Under-inflated tires are thus being regularly used over
considerable distances traveled. A tire used in this way undergoes
larger deformations than under the normal conditions of use, which
may lead to deformation of the cords of the carcass reinforcement
of the "buckling" type, which deformations are greatly detrimental,
in particular for withstanding the stresses due to the inflation
pressures.
[0026] To limit this problem due to the risk of buckling of the
reinforcing elements of the carcass reinforcement, it is known to
use cables wrapped with an additional thread surrounding the cord
and preventing any risk of the cord or the constituent threads of
the cord buckling. The tires produced in this way, although there
is less of a risk of them being damaged due to running at low
inflation pressure, experience a reduction in performance in terms
of flexural endurance, especially due to friction between the hoop
thread and the outer threads of the cord during deformation of the
tire when it is running.
[0027] It is also known to alleviate this cord buckling problem
when an under-inflated tire is running, to increase, at least
locally, in the regions facing the region of the carcass
reinforcement liable to buckle, the thickness of the rubber layer
that forms the internal wall of the cavity of the tire. As
explained above, any increase, even a local increase, in the
thickness of the rubber layer separating the carcass reinforcement
from the cavity of the tire results in a higher cost of the
tire.
[0028] The inventors were thus tasked with providing heavy-goods
vehicles with tires the wear performance of which is maintained for
road usage and in particular the endurance performance of which is
improved, especially with regard to "fatigue-corrosion" or
"fatigue-fretting-corrosion" phenomena, irrespective of the running
conditions, in particular in terms of inflation, the manufacturing
cost of said tires remaining acceptable.
[0029] This objective has been achieved according to the invention
by a tire having a radial carcass reinforcement, consisting of at
least one layer of reinforcing elements, said tire comprising a
crown reinforcement, which is itself covered radially with a tread,
said tread being joined to two beads via two sidewalls, the metal
reinforcing elements of at least one layer of the carcass
reinforcement being non-hooped cords having, in the permeability
test, a flow rate of less than 20 cm.sup.3/min and the thickness of
the rubber compound between the inner surface of the cavity of the
tire and that point of a metal reinforcing element of the carcass
reinforcement which is closest to said inner surface of the cavity
being less than 4 mm.
[0030] The permeability test is used to determine longitudinal
permeability to air of the tested cords, by measuring the volume of
air passing through a test specimen under constant pressure for a
given time. The principle of such a test, well known to those
skilled in the art, is to demonstrate the effectiveness of the
treatment of a cord for making it impermeable to air. The test has
been described for example in the standard ASTM D2692-98.
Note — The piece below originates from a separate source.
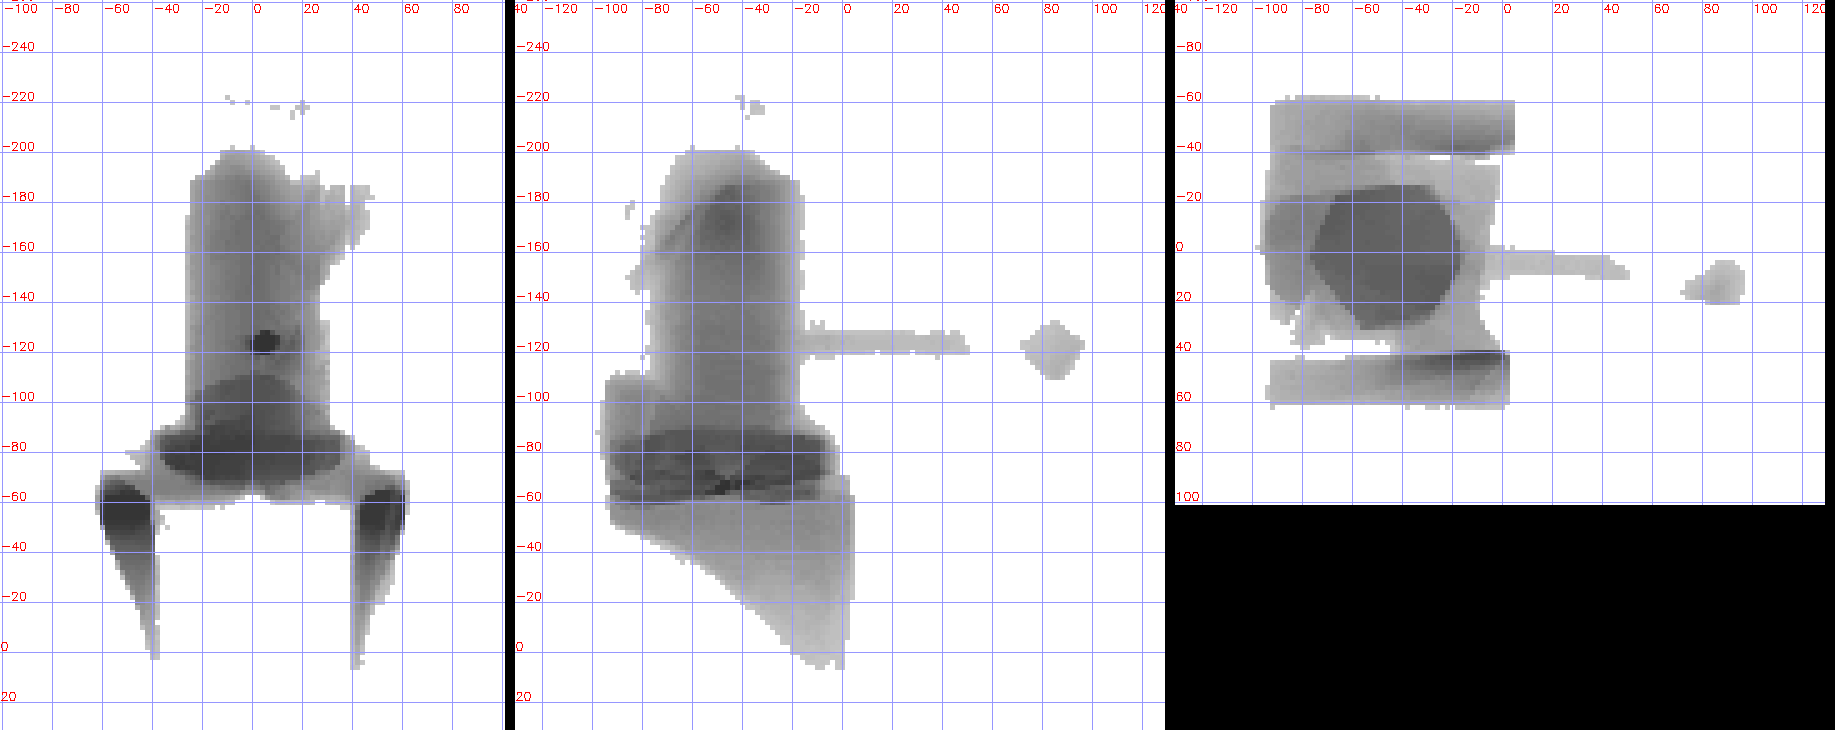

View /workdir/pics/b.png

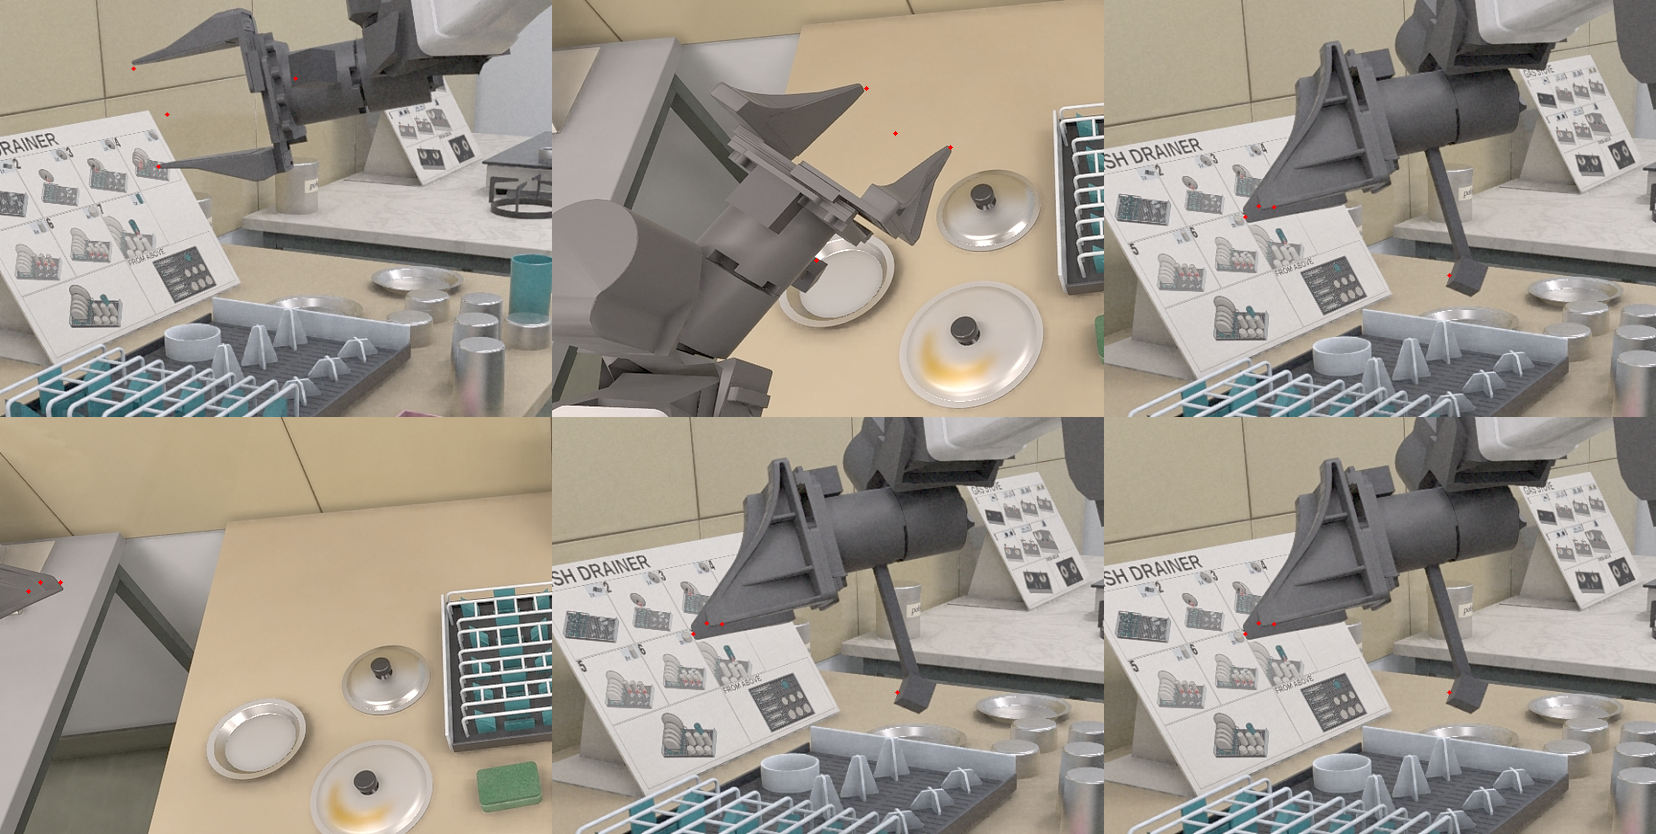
[0031] The test is carried out on cords directly extracted, by
stripping, from the vulcanized rubber plies that they reinforce,
and therefore on cords that have been penetrated by cured
rubber.
[0032] The test is carried out on a 2 cm length of cord, and
therefore cord coated with its surrounding rubber composition (or
coating rubber) in the cured state, in the following manner: air is
sent into the cord, under a pressure of 1 bar, and the volume of
air leaving it is measured using a flowmeter (calibrated for
example from 0 to 500 cm.sup.3/min). During the measurement, the
cord specimen is blocked in a compressed seal (for example a seal
made of dense foam or rubber) in such a way that only the amount of
air passing through the cord from one end to the other, along its
longitudinal axis, is taken into account in the measurement. The
sealing provided by the seal itself is checked beforehand using a
solid rubber test specimen, that is to say one without a cord.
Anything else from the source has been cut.